Raila Odinga, chef de l’opposition kenyane et figure emblématique de la vie politique du pays, est décédé ce jour en Inde à la suite de complications respiratoires, a annoncé la police indienne. Il était en déplacement médical au Sreedhareeyam Ayurvedic Eye Hospital, un établissement spécialisé dans les soins oculaires.
Selon les premières informations communiquées par les autorités, l’ancien Premier ministre du Kenya se promenait dans l’enceinte de l’hôpital en compagnie de sa sœur, de sa fille et de son médecin lorsqu’il s’est soudainement effondré. Transporté d’urgence à l’hôpital, il a été déclaré mort malgré les efforts de l’équipe médicale. « Il a soudain été victime de difficultés respiratoires et s’est effondré », a confirmé un porte-parole de l’hôpital à l’Agence France-Presse (AFP). « Malgré les efforts répétés des médecins, son état s’est aggravé et il n’a pas pu être sauvé. »
Un monument de la politique kenyane
Né en 1945, Raila Odinga a traversé plusieurs décennies de la vie politique kenyane, marquées par des combats acharnés pour la démocratie, la justice et la réforme. Opposant farouche à l’autoritarisme, il fut à plusieurs reprises emprisonné et même contraint à l’exil en raison de ses prises de position contre les régimes successifs.
Odinga s’est présenté cinq fois à l’élection présidentielle sans jamais accéder à la magistrature suprême, malgré des campagnes électorales très disputées et parfois marquées par des tensions post-électorales. Il a notamment été Premier ministre du Kenya entre 2008 et 2013, à la suite d’un accord de partage du pouvoir avec le président Mwai Kibaki, après la crise post-électorale de 2007-2008 qui avait fait plus de 1 000 morts.
Jusqu’à son décès, il occupait la fonction de chef de l’opposition face au président en exercice, William Ruto.
Un choc pour la nation kenyane
La nouvelle de sa disparition a plongé le Kenya dans une onde de choc.
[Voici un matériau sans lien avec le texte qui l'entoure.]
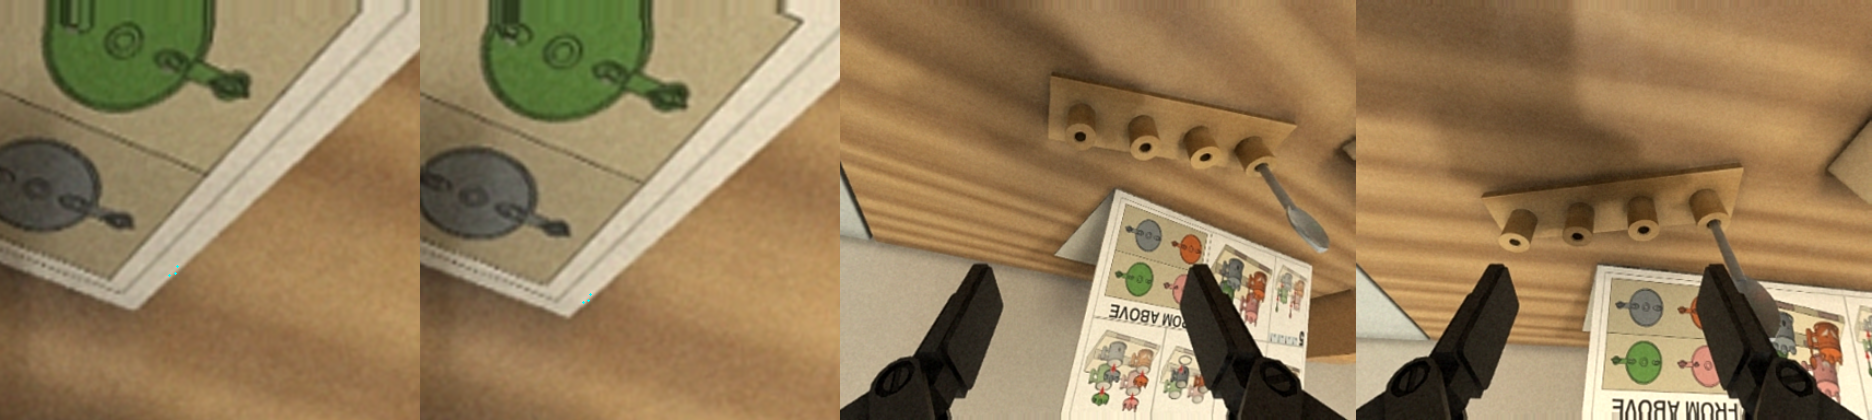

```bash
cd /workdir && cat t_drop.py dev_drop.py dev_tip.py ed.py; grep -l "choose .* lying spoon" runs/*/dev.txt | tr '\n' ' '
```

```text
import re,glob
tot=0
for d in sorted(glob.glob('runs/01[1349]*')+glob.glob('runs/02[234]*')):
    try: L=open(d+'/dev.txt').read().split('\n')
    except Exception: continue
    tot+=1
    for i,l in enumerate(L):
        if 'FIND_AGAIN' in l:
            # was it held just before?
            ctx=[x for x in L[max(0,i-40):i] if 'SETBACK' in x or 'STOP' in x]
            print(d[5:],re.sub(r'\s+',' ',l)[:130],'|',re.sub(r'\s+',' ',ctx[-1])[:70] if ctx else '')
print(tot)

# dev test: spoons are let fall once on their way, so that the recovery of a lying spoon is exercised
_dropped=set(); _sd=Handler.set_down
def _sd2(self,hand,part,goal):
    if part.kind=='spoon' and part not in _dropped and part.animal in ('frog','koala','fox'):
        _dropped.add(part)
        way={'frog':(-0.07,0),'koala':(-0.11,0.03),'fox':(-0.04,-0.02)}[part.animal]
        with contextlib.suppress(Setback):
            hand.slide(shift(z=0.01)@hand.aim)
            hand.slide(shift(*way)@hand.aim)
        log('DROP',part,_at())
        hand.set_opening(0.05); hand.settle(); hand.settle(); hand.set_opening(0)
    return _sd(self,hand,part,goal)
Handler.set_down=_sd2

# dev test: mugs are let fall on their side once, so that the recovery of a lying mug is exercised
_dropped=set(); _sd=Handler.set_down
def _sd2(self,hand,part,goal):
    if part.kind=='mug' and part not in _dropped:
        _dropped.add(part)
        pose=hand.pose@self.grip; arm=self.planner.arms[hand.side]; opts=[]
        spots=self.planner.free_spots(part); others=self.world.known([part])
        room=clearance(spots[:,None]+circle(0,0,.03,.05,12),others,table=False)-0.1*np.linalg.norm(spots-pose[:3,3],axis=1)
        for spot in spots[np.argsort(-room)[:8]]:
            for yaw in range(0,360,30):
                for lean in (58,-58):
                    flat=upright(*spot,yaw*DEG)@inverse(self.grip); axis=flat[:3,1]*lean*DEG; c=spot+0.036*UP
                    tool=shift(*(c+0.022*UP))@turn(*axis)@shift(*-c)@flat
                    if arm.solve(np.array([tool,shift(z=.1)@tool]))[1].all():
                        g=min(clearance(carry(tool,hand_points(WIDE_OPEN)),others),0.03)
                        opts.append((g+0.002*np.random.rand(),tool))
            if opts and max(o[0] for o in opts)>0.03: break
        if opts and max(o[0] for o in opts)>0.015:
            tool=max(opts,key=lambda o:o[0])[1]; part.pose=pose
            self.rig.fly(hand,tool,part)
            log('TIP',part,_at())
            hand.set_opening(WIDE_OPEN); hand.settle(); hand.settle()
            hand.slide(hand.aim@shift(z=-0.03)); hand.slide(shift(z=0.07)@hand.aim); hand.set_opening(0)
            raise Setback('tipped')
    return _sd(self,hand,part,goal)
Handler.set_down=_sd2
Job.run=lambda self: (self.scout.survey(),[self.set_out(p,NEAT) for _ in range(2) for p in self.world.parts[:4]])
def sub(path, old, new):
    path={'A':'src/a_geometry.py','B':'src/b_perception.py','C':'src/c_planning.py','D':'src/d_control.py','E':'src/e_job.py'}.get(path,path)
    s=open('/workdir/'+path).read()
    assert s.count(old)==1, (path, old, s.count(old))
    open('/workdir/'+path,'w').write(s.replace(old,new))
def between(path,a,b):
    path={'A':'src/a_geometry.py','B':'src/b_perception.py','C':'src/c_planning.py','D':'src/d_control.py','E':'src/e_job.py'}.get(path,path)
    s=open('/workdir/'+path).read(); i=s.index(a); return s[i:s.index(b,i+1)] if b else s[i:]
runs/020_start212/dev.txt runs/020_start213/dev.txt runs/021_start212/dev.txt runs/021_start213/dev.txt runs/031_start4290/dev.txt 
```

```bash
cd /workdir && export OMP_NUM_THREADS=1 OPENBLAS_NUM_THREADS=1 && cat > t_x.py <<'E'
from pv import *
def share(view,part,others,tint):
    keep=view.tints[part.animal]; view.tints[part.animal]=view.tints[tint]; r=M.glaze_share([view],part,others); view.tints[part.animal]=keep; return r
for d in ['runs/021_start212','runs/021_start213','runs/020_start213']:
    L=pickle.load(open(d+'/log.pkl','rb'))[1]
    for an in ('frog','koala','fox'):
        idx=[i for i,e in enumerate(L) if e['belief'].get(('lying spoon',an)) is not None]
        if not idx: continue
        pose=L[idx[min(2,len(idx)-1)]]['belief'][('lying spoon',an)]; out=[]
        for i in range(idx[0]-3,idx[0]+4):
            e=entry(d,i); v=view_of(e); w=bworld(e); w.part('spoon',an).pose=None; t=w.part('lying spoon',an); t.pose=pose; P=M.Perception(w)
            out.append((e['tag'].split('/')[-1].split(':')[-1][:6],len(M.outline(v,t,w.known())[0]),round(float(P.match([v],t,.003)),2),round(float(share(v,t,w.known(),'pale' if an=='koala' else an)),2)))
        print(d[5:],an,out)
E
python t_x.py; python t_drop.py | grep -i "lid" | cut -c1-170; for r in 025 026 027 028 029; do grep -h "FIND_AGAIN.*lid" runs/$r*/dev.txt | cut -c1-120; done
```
Raila Odinga était plus qu’un homme politique : il représentait une voix, une lutte, une génération. Sa détermination, sa résilience et son engagement en faveur d’une société plus équitable en ont fait une figure respectée bien au-delà des clivages politiques.
Le gouvernement kényan n’a pas encore officiellement réagi, mais des hommages de tous bords commencent déjà à affluer. De nombreux leaders africains et internationaux saluent la mémoire d’un « patriote », d’un « combattant de la démocratie » et d’un « bâtisseur de paix ».
Une page se tourne
Avec la disparition de Raila Odinga, le Kenya perd l’un de ses piliers politiques les plus influents des cinquante dernières années. Son parcours, marqué par le sacrifice personnel et une volonté inébranlable de transformation, laisse une empreinte indélébile dans l’histoire du pays.
Une cérémonie officielle en son honneur est attendue dans les prochains jours. Le corps de Raila Odinga devrait être rapatrié au Kenya pour des funérailles nationales.